Soil mechanics as a field of science has been developed for over a century. One of its most important issues is determination of soil strength. Despite passing years, there is still no universal method for determination of soil shear strength. The goal of this paper was to attempt to systematize methods for measurement of soil shear strength and describe the differences between them and where the differences come from. It presents a list of over 20 types of measurement methods, including their basic features such as dimensions or measurement speed. The list contains both standard and prototype methods that can be found in the literature.

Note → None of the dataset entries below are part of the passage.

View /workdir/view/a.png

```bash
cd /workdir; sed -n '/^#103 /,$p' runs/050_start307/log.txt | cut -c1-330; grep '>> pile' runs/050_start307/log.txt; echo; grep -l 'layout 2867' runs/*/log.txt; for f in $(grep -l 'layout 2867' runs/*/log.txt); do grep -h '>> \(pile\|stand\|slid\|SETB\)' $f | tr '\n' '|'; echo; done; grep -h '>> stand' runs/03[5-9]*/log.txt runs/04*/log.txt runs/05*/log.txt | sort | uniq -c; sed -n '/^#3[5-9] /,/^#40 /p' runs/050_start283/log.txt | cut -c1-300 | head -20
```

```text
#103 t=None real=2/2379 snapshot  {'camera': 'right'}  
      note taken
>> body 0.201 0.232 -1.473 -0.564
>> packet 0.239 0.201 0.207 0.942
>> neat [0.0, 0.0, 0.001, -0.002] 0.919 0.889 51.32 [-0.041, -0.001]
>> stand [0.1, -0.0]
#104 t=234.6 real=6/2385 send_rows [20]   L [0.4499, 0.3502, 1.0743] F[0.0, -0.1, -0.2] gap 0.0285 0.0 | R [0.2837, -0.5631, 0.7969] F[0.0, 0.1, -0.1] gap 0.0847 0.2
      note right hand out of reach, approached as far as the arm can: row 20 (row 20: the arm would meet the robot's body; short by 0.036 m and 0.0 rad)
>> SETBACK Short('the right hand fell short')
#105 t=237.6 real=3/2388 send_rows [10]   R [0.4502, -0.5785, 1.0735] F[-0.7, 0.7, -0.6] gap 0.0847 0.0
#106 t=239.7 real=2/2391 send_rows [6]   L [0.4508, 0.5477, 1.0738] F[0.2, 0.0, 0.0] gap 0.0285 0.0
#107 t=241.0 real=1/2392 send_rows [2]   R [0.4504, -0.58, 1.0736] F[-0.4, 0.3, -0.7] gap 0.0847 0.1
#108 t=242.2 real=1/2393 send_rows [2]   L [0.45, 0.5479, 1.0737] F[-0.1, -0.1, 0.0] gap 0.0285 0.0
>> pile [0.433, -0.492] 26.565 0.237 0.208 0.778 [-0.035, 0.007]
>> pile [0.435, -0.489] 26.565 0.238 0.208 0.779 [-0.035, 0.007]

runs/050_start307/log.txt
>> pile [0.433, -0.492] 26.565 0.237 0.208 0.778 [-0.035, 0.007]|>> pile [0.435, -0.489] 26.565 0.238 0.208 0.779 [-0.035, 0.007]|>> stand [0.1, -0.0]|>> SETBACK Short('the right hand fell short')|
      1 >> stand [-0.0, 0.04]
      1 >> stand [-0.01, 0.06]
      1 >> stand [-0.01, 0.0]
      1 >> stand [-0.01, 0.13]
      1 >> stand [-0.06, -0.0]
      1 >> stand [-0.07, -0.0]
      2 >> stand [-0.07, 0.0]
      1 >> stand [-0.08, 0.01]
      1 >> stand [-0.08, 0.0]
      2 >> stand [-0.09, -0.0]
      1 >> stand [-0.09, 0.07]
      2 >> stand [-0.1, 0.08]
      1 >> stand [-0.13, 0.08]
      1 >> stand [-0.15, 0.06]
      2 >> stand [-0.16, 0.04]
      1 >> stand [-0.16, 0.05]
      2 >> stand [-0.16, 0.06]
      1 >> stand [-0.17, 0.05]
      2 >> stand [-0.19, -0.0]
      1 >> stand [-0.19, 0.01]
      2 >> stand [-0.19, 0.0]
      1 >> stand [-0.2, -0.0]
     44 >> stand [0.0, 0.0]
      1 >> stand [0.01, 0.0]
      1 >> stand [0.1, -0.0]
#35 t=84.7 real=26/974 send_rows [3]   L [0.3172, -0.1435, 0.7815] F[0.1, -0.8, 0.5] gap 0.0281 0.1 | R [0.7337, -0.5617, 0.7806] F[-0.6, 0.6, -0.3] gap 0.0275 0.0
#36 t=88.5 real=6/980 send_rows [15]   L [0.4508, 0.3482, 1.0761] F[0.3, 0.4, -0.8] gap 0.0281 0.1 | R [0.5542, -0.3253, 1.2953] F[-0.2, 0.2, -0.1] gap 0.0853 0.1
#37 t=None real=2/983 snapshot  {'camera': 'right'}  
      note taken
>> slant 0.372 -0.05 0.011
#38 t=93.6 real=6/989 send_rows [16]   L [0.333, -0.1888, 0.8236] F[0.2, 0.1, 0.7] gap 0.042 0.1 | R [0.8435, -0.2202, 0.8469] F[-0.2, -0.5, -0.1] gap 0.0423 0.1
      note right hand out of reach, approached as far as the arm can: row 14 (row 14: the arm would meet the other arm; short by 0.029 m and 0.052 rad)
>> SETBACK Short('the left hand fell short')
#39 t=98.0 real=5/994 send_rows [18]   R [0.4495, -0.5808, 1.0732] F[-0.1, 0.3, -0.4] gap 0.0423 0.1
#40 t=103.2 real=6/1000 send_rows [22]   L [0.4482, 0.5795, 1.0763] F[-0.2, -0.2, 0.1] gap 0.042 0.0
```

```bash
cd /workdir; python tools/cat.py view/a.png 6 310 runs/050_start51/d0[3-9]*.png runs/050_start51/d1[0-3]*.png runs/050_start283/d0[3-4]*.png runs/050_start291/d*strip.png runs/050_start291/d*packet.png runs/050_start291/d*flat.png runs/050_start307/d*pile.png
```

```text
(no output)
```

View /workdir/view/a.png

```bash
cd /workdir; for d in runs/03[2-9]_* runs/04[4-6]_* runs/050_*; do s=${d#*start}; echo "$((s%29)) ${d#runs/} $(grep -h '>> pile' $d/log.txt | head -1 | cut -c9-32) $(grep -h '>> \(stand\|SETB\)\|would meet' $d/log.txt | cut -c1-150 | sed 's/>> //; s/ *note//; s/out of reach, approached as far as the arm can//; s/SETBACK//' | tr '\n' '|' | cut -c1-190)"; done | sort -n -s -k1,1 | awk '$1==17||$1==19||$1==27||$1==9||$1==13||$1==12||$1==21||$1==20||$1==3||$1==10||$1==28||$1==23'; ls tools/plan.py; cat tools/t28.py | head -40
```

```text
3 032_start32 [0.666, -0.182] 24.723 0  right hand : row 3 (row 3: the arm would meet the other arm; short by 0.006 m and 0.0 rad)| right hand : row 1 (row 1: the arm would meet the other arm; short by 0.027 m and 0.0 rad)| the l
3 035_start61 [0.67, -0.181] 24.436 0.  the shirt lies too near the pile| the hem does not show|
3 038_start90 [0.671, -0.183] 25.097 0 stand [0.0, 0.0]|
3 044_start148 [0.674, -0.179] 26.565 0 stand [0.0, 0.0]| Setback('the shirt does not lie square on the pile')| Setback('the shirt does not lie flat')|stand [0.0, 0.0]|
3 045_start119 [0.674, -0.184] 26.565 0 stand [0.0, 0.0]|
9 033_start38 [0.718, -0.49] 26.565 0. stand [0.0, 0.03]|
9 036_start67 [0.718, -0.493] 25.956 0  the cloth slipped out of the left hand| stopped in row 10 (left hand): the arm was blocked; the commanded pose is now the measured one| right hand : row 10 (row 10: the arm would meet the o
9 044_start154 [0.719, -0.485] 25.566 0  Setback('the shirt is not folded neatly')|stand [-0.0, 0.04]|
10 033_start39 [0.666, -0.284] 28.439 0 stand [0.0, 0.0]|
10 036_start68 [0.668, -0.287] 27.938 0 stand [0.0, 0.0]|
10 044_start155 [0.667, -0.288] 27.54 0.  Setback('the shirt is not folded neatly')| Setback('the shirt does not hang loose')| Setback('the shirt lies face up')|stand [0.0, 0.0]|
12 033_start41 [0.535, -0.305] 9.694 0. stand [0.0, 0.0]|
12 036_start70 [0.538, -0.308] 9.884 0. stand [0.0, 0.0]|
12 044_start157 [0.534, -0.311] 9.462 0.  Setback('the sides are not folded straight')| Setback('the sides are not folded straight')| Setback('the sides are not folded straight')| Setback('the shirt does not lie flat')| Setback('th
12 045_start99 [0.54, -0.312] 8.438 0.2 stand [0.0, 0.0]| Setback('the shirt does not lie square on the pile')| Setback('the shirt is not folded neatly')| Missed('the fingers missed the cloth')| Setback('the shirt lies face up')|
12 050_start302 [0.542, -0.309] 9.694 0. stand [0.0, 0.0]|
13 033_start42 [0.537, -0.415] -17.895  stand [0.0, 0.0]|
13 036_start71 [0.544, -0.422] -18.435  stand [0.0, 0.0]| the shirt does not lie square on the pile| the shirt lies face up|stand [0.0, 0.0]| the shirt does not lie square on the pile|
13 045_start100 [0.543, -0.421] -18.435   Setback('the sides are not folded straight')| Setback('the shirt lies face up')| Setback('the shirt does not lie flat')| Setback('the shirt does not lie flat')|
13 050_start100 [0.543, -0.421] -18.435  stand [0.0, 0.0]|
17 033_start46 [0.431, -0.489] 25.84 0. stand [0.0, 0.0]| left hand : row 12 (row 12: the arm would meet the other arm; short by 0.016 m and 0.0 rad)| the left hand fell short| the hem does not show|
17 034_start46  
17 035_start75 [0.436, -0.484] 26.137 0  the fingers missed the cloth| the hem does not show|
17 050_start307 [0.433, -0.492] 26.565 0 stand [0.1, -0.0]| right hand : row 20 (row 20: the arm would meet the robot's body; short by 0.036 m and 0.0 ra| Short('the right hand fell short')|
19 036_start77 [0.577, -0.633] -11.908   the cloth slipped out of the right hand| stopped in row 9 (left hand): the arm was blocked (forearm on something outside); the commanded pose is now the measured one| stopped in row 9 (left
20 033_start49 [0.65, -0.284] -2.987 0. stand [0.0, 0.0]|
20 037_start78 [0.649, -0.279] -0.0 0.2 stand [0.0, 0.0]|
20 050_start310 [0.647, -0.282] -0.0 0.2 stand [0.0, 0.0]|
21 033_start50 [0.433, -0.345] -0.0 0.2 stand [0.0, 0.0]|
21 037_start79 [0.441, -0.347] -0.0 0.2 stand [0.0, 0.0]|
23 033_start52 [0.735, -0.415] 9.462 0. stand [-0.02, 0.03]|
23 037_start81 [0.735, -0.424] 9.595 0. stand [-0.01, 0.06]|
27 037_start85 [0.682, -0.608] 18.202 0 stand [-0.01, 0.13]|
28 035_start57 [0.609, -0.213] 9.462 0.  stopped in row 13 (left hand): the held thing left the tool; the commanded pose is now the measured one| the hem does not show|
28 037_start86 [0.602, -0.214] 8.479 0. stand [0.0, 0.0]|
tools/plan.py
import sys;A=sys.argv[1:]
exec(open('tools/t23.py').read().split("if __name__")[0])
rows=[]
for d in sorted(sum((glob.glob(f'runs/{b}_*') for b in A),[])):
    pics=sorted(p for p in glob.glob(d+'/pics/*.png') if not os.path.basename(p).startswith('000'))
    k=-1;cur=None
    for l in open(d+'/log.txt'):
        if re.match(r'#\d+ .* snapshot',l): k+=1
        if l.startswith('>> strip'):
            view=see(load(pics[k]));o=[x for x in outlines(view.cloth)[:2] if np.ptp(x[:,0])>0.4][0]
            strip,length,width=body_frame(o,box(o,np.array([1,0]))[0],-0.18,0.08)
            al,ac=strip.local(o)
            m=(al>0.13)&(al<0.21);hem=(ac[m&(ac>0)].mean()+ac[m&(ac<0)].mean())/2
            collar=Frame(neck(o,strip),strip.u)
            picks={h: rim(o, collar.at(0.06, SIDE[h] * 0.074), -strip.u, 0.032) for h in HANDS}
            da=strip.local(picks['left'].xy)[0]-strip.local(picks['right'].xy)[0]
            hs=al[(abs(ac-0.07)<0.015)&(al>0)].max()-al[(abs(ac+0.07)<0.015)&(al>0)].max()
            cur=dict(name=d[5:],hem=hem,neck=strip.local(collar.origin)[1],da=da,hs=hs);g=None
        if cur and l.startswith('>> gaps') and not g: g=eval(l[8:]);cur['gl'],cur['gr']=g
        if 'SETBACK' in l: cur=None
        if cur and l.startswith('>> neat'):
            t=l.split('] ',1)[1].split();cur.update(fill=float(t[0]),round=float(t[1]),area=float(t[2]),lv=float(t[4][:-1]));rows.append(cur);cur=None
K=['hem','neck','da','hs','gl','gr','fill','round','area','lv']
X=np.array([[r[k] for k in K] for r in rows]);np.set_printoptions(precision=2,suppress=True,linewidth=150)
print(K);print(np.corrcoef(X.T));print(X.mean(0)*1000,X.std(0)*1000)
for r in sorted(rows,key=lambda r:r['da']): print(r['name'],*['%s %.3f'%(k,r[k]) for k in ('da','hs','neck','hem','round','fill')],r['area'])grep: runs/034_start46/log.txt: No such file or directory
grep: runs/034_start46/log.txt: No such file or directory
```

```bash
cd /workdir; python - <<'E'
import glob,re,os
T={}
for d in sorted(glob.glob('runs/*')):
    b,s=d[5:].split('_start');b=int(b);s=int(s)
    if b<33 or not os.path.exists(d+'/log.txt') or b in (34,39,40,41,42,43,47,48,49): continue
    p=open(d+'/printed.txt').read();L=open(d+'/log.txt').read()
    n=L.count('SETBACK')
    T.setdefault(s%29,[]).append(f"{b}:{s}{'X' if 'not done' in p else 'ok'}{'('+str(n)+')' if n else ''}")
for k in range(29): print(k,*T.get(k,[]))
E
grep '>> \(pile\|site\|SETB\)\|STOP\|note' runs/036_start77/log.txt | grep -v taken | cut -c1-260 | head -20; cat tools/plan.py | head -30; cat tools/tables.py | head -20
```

These methods can be divided into those with forced (direct shear) and with free shear plane (indirect shear), which comprise penetration testing. A comparative review of literature on different measurement methods shows substantial discrepancies, reaching up to few hundred percent, between methods. Cohesion and internal friction angle determined by these methods should not be treated as soil intrinsic properties, as they are affected by a number of factors. These factors—i.e. scale effect, wall effect, strain rate effect, bulldozing effect, shear kinematics, and type of material that the tester is made of—are described in this paper. The most important parameters of the test methods were found to be the geometry, kinematics and speed. The scale effect in soils during shear is discernible up to about 300 cm² shearing surface; therefore, for most fine-grained soils, it is not necessary to use bigger test devices. Shear speed plays a significant role for cohesive soils, increasing cohesion values threefold or more. The article concludes with guidelines that, according to the authors, should be followed when selecting a method for measurement of shear strength to be applied when determining soil traction properties.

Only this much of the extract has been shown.